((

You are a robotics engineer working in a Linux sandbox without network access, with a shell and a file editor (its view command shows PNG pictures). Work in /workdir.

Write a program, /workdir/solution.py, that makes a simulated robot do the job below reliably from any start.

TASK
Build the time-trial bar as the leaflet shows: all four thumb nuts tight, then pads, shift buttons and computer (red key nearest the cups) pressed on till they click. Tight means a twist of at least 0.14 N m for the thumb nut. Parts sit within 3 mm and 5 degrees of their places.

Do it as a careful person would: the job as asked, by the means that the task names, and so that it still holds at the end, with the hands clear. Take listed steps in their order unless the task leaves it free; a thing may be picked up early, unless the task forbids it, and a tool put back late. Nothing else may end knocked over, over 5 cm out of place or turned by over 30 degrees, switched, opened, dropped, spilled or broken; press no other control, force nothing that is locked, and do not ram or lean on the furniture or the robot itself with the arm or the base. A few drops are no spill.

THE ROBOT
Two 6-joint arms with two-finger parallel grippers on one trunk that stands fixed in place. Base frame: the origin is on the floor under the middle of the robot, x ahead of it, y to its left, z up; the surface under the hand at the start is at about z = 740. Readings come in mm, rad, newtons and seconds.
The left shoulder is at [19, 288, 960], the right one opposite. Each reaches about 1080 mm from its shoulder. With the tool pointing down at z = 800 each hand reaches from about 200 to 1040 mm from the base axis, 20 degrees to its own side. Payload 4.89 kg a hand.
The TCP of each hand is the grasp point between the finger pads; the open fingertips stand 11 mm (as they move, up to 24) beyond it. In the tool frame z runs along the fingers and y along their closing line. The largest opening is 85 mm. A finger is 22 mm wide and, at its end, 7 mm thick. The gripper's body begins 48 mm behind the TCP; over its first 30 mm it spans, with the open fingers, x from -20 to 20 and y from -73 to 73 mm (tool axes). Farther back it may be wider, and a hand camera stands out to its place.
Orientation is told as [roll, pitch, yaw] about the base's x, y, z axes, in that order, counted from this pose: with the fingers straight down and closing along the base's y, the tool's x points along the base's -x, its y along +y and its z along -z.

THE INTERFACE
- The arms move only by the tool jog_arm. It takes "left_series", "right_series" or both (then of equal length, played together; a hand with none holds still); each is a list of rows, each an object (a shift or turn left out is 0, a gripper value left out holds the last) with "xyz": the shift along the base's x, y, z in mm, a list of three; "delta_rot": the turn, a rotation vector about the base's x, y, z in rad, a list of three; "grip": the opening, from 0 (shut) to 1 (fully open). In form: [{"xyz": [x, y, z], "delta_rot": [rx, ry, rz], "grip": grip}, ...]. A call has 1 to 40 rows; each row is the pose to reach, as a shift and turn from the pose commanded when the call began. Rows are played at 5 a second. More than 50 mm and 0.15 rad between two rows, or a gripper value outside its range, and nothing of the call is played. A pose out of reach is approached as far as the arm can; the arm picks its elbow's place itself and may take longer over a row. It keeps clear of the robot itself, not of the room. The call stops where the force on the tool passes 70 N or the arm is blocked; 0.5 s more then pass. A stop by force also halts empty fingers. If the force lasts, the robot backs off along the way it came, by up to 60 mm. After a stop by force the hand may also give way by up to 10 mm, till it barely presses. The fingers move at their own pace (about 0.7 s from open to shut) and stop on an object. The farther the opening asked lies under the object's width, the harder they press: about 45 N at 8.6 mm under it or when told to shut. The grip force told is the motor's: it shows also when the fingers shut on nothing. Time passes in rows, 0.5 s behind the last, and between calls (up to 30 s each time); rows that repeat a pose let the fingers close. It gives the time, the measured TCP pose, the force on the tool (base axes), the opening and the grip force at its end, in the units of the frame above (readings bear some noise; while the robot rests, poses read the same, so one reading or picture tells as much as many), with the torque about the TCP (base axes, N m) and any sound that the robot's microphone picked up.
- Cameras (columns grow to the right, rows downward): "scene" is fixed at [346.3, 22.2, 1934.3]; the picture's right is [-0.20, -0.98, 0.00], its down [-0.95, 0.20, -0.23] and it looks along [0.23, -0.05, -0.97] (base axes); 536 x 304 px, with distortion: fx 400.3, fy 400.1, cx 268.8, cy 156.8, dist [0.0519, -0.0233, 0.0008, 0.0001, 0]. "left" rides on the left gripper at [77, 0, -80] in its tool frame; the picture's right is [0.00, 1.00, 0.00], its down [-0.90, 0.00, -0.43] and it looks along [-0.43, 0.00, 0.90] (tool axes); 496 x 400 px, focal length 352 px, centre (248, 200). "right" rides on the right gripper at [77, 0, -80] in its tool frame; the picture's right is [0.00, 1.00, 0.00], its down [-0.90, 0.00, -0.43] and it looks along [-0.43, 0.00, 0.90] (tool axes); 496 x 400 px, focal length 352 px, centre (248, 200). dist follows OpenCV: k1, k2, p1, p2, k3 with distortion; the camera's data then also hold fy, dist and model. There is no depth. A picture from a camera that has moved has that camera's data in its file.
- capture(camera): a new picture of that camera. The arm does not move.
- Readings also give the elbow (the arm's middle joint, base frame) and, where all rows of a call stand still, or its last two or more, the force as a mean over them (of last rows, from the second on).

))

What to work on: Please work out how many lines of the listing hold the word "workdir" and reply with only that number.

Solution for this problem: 2